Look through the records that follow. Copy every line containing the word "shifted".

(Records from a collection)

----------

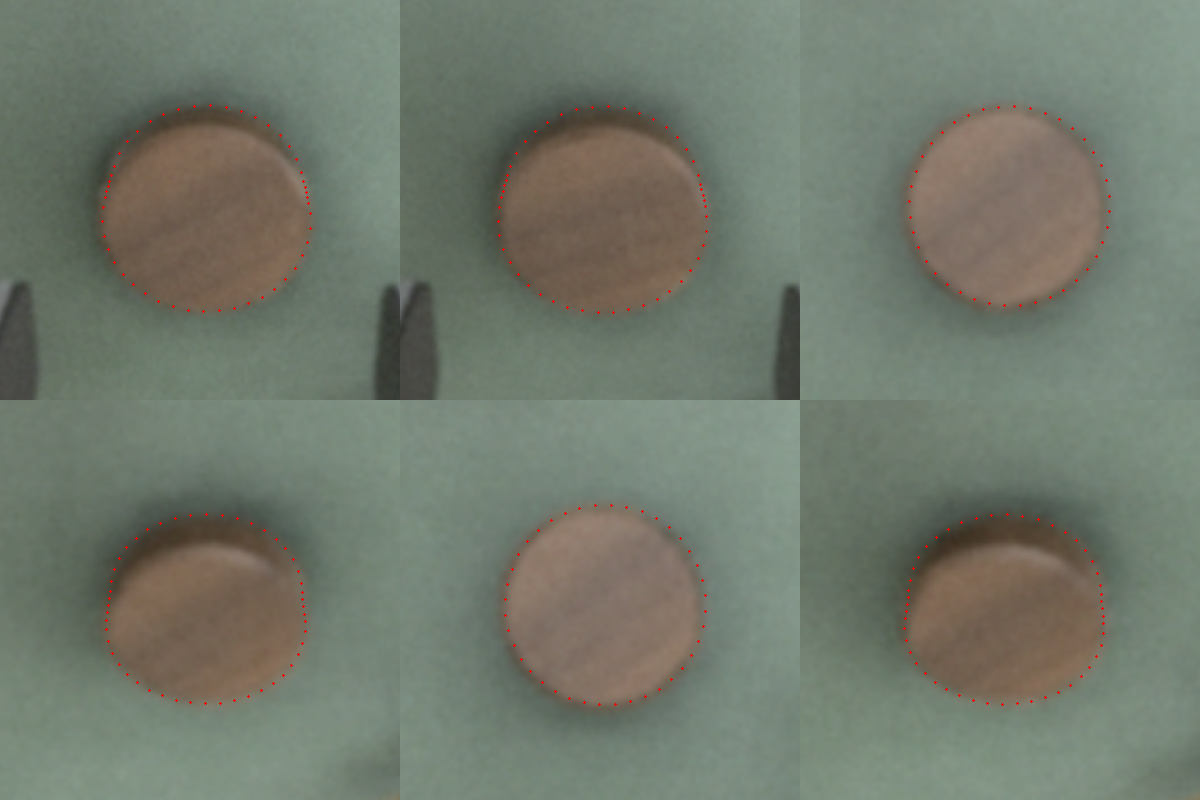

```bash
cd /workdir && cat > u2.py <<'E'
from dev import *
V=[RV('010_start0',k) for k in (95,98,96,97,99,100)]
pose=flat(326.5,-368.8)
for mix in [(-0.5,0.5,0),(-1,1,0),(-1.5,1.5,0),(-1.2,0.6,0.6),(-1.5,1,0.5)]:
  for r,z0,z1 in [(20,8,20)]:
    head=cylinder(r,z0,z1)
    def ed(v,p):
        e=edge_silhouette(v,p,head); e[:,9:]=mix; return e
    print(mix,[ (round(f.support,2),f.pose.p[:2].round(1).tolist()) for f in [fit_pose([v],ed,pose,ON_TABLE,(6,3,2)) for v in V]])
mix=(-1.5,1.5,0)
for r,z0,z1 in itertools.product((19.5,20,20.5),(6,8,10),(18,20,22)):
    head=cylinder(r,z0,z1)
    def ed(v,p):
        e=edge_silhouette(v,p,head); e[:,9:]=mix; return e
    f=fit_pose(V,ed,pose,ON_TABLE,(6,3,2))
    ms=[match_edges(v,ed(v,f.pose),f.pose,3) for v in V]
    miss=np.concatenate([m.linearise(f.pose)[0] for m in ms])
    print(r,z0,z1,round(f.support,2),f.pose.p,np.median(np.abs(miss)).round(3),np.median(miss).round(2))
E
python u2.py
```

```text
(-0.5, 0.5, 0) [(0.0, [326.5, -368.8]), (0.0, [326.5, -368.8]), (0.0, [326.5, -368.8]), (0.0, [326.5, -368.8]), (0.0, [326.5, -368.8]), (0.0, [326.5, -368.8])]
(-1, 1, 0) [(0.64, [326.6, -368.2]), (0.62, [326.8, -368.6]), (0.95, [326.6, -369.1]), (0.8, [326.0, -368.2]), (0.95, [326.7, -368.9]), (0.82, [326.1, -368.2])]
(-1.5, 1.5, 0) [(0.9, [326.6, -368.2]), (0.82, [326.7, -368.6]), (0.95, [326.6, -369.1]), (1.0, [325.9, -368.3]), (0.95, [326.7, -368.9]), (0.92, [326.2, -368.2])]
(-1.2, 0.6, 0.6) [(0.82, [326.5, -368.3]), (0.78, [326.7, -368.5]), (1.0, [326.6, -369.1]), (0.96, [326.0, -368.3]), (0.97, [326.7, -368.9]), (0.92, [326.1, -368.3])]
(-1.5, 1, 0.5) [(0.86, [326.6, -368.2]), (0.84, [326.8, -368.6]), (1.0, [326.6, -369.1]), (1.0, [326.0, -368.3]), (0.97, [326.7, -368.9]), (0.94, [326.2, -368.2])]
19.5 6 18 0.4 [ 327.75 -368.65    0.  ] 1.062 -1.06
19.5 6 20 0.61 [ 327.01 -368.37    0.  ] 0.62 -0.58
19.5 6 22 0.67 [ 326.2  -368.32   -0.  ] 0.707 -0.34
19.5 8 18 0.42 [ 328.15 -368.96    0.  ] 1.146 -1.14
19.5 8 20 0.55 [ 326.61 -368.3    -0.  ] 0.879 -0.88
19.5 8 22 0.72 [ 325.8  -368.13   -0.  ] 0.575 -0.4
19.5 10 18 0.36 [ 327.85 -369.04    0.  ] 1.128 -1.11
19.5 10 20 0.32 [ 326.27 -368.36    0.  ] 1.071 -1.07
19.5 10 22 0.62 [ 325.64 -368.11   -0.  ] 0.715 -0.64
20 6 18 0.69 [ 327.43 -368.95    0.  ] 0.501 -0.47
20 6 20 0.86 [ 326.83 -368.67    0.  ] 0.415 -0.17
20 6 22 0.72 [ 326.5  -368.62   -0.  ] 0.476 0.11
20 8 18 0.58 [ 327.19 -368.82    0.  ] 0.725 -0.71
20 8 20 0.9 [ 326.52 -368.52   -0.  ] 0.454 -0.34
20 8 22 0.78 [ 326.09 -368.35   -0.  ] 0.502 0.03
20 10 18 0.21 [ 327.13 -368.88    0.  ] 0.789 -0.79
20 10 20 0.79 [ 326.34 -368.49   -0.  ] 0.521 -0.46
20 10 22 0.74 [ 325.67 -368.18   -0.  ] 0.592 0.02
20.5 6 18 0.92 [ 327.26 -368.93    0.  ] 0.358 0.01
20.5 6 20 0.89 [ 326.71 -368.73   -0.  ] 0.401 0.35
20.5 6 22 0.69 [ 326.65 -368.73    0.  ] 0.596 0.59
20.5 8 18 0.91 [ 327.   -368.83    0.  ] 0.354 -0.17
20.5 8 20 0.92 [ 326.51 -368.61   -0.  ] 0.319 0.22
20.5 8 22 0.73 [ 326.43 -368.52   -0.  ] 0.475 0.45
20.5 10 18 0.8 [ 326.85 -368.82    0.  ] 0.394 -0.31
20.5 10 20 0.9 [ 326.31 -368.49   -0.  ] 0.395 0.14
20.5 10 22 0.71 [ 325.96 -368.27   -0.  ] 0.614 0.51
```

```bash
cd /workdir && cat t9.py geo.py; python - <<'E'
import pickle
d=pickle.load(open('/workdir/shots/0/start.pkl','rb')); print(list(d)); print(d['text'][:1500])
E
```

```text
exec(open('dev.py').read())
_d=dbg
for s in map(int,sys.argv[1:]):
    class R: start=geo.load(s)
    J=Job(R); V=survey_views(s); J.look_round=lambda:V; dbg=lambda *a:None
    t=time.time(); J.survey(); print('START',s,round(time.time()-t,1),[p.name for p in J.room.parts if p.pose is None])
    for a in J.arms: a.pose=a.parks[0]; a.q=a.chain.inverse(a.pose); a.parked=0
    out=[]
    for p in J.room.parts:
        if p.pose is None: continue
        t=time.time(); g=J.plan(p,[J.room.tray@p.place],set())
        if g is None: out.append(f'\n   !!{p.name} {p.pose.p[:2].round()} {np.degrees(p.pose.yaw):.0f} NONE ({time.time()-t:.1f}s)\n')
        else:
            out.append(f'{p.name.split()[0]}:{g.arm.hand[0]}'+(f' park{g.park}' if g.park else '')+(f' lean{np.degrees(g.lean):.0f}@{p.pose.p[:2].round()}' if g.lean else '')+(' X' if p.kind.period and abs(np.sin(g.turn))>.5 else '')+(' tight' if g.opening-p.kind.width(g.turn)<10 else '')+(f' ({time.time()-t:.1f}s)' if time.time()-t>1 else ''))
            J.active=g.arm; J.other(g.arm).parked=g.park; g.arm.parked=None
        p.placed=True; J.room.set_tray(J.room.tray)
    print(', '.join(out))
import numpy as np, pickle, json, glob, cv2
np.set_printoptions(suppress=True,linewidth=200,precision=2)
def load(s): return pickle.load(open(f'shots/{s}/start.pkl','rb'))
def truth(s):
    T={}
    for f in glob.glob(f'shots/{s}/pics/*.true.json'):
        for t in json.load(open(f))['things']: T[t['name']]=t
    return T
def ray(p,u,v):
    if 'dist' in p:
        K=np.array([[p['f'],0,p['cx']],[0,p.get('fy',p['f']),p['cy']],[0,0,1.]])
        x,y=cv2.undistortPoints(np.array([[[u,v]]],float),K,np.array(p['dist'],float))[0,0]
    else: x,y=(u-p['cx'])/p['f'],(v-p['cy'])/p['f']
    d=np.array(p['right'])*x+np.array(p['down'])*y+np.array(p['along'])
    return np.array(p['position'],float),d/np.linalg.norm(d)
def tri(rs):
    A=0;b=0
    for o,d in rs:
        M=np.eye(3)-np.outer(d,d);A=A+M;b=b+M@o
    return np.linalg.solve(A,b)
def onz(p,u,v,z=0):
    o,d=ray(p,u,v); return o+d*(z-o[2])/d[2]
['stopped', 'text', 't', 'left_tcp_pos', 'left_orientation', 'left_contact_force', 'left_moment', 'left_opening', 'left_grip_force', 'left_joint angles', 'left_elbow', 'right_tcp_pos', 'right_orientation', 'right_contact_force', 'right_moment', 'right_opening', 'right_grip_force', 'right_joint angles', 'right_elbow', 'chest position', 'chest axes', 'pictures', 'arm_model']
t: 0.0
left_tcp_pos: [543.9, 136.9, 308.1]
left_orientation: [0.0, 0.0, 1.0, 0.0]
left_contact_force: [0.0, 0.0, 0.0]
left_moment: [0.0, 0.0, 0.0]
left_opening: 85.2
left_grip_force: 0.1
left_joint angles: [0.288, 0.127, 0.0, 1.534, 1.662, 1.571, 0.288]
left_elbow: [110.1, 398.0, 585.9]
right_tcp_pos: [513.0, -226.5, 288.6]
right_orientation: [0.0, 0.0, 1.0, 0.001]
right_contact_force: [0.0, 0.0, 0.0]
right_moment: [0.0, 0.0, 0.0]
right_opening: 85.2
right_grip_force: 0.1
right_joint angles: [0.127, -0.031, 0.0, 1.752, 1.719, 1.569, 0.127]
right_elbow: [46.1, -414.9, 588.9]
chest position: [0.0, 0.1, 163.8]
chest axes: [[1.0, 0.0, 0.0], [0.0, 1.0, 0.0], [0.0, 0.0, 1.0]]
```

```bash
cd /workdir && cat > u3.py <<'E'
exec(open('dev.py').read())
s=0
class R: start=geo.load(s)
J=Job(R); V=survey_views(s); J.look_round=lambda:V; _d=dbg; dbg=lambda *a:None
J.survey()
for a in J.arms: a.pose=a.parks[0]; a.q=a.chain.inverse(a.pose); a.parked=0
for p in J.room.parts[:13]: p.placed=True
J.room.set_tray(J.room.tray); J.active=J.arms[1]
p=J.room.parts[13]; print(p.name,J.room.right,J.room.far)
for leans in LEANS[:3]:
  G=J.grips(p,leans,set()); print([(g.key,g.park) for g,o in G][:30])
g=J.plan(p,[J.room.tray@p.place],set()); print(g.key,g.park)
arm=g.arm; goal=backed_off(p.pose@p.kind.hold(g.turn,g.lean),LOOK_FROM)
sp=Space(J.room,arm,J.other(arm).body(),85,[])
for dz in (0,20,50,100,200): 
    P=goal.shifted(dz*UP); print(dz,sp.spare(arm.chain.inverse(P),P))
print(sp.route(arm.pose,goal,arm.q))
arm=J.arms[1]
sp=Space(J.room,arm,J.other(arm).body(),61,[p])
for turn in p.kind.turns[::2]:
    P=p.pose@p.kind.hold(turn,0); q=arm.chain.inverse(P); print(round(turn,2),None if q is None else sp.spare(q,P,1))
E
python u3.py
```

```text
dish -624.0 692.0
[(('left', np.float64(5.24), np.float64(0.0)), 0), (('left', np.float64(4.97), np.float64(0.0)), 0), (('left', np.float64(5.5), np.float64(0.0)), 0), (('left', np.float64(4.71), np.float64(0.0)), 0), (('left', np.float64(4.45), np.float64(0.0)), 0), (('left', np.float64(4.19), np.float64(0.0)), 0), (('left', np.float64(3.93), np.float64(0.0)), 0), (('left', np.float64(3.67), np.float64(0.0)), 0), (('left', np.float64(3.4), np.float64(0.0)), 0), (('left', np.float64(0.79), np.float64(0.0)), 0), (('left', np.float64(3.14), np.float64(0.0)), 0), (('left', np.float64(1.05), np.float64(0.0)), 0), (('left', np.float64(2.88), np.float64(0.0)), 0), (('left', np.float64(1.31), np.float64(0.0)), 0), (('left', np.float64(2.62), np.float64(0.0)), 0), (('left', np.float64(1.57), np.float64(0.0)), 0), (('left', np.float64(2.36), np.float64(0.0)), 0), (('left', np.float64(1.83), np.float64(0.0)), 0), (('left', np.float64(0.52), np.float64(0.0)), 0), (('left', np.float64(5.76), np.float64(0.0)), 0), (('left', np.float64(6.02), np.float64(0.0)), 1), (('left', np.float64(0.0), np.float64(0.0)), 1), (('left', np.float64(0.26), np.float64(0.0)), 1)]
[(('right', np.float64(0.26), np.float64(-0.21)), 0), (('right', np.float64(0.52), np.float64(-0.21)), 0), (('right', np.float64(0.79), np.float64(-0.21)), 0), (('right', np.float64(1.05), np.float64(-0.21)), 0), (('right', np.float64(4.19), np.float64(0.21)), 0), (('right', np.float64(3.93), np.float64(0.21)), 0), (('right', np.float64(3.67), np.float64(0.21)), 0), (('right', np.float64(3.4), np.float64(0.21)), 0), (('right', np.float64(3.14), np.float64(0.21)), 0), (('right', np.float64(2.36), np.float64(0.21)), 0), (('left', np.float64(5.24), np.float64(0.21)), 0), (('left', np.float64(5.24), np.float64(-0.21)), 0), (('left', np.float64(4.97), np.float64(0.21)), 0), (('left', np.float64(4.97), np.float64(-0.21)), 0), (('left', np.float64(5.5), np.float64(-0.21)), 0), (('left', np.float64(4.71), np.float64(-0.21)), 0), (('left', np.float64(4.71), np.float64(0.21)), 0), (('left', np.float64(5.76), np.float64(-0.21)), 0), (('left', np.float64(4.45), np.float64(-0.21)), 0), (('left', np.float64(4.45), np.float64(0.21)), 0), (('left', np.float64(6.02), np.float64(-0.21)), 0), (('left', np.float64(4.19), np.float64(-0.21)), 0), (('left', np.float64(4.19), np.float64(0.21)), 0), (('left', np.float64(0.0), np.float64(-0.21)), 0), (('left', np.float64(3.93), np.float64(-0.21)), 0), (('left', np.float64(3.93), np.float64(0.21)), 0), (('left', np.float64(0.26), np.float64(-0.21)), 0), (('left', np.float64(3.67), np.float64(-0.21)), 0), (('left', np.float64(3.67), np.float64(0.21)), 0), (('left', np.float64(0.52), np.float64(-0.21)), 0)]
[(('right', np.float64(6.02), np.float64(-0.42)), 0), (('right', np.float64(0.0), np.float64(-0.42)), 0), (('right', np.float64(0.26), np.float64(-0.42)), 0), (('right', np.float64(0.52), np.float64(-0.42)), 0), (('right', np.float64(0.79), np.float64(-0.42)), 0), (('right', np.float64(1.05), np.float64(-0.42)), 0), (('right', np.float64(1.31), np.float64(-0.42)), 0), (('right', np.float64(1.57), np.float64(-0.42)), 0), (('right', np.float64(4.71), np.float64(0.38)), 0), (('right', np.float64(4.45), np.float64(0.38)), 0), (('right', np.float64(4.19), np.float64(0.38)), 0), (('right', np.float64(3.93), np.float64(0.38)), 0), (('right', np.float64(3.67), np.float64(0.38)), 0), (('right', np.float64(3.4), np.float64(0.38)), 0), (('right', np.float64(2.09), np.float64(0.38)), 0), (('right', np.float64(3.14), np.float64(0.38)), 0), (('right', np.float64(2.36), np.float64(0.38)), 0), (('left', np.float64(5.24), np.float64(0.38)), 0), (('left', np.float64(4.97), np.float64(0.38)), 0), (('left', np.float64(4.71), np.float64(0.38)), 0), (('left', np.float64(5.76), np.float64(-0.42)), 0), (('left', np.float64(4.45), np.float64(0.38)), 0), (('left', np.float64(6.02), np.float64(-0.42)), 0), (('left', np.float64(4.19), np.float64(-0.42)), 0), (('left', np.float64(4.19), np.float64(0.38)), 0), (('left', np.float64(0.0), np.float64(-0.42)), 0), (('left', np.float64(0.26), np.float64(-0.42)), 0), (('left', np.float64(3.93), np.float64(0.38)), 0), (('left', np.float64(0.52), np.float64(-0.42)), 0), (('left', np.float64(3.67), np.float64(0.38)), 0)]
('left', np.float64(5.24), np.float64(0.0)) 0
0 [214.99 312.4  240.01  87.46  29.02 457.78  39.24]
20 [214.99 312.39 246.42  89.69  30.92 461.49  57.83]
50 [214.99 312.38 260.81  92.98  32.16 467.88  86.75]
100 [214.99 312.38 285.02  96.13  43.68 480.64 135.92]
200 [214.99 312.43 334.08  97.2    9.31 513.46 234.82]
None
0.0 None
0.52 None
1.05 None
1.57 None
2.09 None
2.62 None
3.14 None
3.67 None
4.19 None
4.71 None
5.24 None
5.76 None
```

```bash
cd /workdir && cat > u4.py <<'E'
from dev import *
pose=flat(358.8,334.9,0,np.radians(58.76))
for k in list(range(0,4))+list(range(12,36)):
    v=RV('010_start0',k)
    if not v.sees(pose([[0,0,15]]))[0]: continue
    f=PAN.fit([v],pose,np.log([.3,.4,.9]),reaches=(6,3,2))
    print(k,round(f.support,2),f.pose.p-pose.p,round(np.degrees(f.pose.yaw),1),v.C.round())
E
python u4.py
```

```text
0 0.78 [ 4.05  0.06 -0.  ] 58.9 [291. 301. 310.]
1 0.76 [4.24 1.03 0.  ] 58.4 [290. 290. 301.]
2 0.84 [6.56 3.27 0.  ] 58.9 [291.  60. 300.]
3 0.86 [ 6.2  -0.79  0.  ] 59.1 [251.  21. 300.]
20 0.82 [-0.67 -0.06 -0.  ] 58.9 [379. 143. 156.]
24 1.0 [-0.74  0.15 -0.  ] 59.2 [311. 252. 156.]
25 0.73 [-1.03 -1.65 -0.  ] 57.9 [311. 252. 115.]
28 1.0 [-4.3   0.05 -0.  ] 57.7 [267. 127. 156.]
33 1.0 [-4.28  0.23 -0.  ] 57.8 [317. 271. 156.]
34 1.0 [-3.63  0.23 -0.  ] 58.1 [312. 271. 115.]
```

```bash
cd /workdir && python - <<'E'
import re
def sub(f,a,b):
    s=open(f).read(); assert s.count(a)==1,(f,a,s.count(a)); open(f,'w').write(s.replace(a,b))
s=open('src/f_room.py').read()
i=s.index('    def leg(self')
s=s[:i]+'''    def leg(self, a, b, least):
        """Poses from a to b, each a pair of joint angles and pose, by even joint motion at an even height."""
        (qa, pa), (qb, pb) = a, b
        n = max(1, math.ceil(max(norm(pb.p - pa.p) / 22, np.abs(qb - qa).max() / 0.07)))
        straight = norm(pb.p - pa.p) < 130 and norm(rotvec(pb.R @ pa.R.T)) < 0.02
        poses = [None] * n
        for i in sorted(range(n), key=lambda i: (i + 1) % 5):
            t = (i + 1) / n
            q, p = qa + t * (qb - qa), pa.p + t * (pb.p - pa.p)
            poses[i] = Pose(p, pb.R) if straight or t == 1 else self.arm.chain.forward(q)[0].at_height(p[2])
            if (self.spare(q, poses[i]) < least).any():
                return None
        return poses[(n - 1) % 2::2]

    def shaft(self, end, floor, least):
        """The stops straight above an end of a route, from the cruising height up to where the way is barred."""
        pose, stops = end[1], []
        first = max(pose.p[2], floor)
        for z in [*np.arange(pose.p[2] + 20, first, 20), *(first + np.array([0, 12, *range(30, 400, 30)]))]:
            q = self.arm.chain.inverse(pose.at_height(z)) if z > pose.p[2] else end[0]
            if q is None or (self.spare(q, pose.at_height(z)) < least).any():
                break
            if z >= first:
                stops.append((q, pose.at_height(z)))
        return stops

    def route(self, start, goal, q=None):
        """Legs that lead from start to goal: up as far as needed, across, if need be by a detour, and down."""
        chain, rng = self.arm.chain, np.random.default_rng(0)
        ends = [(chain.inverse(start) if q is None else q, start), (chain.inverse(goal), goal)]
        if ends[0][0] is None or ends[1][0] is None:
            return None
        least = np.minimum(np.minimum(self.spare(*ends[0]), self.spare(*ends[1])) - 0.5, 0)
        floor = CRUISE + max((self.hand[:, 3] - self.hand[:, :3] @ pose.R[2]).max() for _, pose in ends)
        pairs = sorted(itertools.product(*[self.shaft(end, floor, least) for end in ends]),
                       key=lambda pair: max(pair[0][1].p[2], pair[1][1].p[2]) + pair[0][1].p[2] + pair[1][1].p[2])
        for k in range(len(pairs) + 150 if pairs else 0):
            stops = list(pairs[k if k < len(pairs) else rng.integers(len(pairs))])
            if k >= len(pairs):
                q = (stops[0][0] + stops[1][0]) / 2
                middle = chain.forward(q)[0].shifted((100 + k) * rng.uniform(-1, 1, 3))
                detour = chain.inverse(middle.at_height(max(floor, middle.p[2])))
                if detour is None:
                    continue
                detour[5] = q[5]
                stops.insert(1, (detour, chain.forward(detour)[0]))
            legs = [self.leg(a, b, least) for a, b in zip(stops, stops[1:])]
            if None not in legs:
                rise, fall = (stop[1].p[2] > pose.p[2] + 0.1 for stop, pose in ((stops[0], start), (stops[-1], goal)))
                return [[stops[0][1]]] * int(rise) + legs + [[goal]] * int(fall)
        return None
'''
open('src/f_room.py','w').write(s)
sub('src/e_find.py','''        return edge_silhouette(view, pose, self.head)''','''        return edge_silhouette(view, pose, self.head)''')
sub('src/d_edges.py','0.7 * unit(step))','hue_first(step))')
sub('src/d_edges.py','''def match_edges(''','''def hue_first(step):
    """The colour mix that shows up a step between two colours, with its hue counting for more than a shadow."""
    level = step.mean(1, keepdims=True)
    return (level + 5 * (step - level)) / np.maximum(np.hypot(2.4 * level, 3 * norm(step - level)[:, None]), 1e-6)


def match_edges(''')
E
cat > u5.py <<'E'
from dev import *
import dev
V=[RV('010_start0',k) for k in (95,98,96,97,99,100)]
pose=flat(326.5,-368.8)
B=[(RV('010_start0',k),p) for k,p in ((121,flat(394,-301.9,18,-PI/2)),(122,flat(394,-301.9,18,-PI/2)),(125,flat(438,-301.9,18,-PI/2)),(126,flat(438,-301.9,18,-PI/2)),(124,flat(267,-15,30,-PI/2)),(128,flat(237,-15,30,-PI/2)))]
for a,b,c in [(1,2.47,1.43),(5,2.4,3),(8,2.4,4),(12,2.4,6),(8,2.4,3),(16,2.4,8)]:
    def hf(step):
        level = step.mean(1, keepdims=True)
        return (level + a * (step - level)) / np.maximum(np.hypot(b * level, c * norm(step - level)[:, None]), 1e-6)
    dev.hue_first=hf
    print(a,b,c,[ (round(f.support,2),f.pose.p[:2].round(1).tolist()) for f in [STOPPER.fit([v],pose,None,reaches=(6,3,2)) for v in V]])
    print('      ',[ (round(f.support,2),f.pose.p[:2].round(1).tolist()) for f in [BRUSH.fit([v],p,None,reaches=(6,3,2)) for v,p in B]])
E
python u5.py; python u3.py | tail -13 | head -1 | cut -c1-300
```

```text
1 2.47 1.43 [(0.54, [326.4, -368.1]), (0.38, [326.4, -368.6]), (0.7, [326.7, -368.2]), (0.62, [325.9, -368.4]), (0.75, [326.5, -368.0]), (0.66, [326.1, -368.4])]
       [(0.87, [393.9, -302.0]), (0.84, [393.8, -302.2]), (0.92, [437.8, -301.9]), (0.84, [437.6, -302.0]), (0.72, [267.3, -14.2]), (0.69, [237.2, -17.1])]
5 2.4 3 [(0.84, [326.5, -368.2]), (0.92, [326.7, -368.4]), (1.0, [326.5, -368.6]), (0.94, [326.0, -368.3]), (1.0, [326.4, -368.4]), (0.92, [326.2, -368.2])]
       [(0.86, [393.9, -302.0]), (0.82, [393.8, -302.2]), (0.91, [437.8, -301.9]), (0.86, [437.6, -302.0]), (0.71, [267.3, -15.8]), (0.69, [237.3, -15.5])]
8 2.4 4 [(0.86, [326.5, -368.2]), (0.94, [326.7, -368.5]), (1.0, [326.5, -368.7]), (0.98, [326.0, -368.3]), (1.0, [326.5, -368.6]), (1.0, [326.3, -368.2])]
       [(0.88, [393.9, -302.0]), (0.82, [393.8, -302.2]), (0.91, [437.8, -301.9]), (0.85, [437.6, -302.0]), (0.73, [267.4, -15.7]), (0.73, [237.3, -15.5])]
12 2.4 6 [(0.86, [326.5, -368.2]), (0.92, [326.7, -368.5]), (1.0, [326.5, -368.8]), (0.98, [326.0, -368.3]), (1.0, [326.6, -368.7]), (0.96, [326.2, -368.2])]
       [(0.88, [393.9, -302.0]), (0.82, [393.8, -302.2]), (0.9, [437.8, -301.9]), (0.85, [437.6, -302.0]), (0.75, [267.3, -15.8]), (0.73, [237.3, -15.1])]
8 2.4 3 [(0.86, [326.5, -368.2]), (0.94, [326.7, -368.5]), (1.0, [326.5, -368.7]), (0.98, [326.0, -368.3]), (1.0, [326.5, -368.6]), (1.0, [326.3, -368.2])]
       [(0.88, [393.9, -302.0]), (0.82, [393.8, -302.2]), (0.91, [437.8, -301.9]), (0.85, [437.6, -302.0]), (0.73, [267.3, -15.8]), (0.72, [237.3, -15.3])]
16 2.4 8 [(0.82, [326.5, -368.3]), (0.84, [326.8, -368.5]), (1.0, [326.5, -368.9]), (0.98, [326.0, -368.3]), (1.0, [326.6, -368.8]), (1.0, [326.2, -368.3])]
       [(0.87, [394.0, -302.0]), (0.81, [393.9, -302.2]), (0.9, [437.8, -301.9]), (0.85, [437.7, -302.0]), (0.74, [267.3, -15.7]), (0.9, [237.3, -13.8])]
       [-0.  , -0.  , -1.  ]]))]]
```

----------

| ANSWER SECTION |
    P=goal.shifted(dz*UP); print(dz,sp.spare(arm.chain.inverse(P),P))
                middle = chain.forward(q)[0].shifted((100 + k) * rng.uniform(-1, 1, 3))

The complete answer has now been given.